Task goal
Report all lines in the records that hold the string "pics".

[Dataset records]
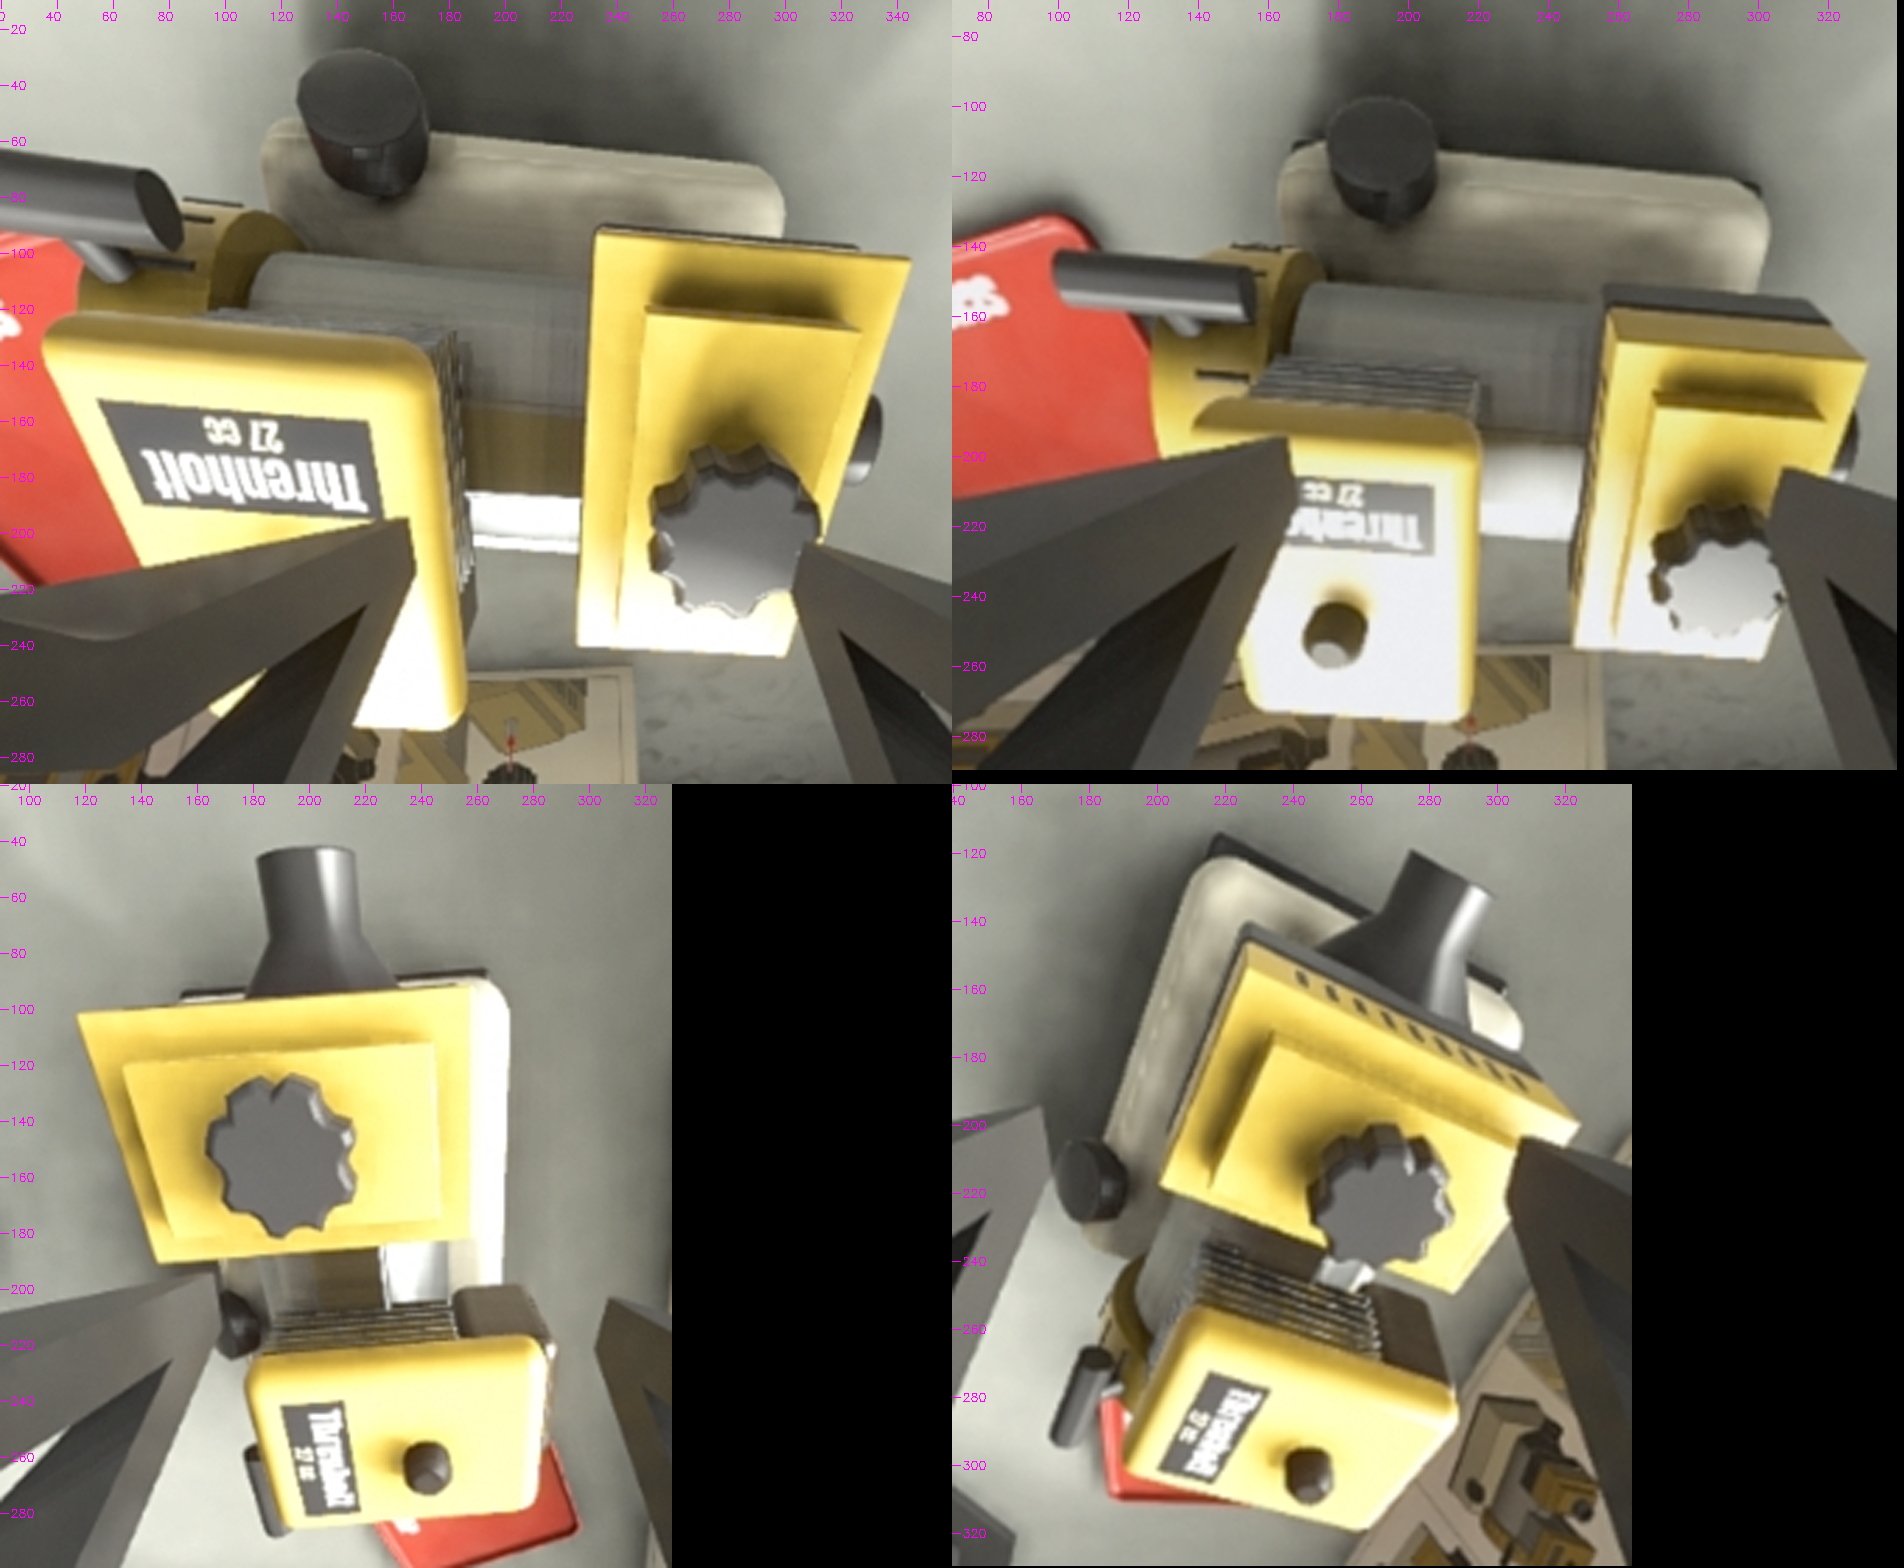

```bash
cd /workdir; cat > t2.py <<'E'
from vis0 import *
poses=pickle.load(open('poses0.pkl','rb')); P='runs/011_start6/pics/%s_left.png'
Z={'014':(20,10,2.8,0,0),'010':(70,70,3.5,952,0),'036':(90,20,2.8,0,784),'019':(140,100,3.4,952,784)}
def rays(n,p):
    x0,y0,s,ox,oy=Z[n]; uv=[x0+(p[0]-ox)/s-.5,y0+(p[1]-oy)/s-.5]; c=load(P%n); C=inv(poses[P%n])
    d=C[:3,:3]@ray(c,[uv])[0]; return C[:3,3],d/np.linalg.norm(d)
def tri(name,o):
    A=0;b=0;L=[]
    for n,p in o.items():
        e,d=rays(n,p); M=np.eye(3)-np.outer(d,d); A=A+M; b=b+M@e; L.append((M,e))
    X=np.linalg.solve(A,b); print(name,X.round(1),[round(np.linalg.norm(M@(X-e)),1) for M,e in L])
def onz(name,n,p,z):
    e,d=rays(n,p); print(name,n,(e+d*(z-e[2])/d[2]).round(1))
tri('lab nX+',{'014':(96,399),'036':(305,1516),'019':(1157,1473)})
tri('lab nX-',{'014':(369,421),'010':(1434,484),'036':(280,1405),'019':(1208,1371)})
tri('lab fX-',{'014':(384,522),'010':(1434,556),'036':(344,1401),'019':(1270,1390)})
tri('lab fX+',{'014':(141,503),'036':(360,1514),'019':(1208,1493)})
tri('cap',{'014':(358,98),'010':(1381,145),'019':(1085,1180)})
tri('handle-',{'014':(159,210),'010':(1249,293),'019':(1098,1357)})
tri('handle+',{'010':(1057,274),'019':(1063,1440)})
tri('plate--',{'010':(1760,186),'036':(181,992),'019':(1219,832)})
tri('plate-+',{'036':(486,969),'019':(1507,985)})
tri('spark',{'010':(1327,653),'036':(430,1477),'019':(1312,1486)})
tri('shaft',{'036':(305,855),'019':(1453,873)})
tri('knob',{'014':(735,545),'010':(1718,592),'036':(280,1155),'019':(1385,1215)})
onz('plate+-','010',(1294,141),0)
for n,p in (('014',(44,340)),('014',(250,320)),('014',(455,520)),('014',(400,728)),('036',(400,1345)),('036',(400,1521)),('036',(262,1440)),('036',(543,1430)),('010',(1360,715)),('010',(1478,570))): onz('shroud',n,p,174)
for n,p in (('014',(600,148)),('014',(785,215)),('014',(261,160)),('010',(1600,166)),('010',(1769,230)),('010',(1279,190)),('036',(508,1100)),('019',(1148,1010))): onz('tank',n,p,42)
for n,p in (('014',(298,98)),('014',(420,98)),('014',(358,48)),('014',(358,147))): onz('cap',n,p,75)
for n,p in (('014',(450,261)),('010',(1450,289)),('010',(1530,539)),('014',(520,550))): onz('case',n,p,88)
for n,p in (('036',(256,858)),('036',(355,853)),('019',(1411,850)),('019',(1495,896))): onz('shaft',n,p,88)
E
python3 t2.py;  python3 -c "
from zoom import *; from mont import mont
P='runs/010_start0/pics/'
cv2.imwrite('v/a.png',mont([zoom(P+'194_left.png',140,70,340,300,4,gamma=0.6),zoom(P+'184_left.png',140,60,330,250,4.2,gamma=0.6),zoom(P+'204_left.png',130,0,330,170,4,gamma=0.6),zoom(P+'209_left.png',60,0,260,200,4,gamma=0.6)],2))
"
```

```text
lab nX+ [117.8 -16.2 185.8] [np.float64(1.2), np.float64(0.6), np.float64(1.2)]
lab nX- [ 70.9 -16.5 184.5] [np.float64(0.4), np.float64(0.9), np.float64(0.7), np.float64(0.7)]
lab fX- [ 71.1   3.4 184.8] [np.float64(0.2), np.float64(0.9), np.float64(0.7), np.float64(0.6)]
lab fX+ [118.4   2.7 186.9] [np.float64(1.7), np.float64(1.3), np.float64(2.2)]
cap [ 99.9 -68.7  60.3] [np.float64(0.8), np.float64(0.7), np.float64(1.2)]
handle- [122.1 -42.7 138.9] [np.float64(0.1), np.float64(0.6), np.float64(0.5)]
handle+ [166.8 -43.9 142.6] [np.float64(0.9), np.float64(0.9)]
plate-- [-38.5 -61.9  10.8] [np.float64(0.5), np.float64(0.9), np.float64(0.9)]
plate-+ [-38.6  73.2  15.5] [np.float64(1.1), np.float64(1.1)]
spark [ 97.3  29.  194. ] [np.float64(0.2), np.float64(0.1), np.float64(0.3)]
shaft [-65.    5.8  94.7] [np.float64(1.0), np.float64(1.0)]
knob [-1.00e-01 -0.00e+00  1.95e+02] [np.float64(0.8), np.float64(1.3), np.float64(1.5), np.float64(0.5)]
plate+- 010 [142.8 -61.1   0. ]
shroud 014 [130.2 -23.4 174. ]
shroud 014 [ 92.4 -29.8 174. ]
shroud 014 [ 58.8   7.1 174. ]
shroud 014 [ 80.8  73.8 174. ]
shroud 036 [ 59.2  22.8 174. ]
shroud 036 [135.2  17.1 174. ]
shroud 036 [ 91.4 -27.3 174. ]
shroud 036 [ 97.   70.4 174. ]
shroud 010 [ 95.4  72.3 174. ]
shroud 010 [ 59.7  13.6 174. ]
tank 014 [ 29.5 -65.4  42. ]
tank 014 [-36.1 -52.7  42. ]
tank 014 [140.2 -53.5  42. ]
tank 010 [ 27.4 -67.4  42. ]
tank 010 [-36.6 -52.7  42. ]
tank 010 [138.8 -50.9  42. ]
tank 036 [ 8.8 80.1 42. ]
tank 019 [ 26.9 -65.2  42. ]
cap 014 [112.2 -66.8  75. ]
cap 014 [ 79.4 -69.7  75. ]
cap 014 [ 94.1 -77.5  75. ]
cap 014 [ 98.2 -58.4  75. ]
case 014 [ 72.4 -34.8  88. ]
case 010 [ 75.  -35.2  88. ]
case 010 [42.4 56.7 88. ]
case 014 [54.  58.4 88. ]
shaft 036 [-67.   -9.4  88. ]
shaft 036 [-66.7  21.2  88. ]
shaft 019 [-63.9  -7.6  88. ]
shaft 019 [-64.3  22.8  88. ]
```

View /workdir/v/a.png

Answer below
poses=pickle.load(open('poses0.pkl','rb')); P='runs/011_start6/pics/%s_left.png'
P='runs/010_start0/pics/'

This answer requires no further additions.